34 of 69 comments (clear)

  1. Armor old new armor! by Anonymous Coward · · Score: 1

    New old pierce weapon armor!! âoeOld armor only âoeâoe armor! Cyber armor WEAPON,â said Armor!

    1. Re:Armor old new armor! by halivar · · Score: 1

      The only thing "astandard" here is the site that only handles US-ASCII characters in 2016. It's not defensible.

    2. Re:Armor old new armor! by U2xhc2hkb3QgU3Vja3M · · Score: 1

      I'm on a Mac and I also see accented characters all over the place.

    3. Re:Armor old new armor! by KGIII · · Score: 1

      Is that true? ½ ¼ ¥ € £ © ® etc... I thought those were early Unicode. It does make sense, though.

      --
      "So long and thanks for all the fish."
    4. Re:Armor old new armor! by halivar · · Score: 1

      Nope! Those are all high ASCII.

    5. Re:Armor old new armor! by KGIII · · Score: 1

      Thanks!
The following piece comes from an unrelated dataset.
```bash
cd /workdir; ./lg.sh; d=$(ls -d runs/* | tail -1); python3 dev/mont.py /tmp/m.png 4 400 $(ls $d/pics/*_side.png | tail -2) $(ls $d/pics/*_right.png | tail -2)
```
I wasn't sure which ones where which. There's a slew of 'em that pass through the filters. I do believe they'll be fixing Unicode in the stories but not adding the full list to the comments. At least something along those lines. (I've been paying attention to the various comments made by our new overlords. They've specifically referenced fixing them in stories but not in any other context.)

      --
      "So long and thanks for all the fish."
  2. You were warned by Gravis+Zero · · Score: 1, Troll

    You have been warned repeatedly that you Flash and Java plugins/addons/extensions are insecure and that you should uninstall them. Therefore, if you still have Flash or Java installed and you get compromised because of it, you only have yourself to blame.

    --
    Anons need not reply. Questions end with a question mark.
    1. Re:You were warned by GrumpySteen · · Score: 5, Interesting

      You have been warned repeatedly that cars are dangerous. Therefore, if you still get in a car and you get hurt or killed by a drunk driver, you only have yourself to blame.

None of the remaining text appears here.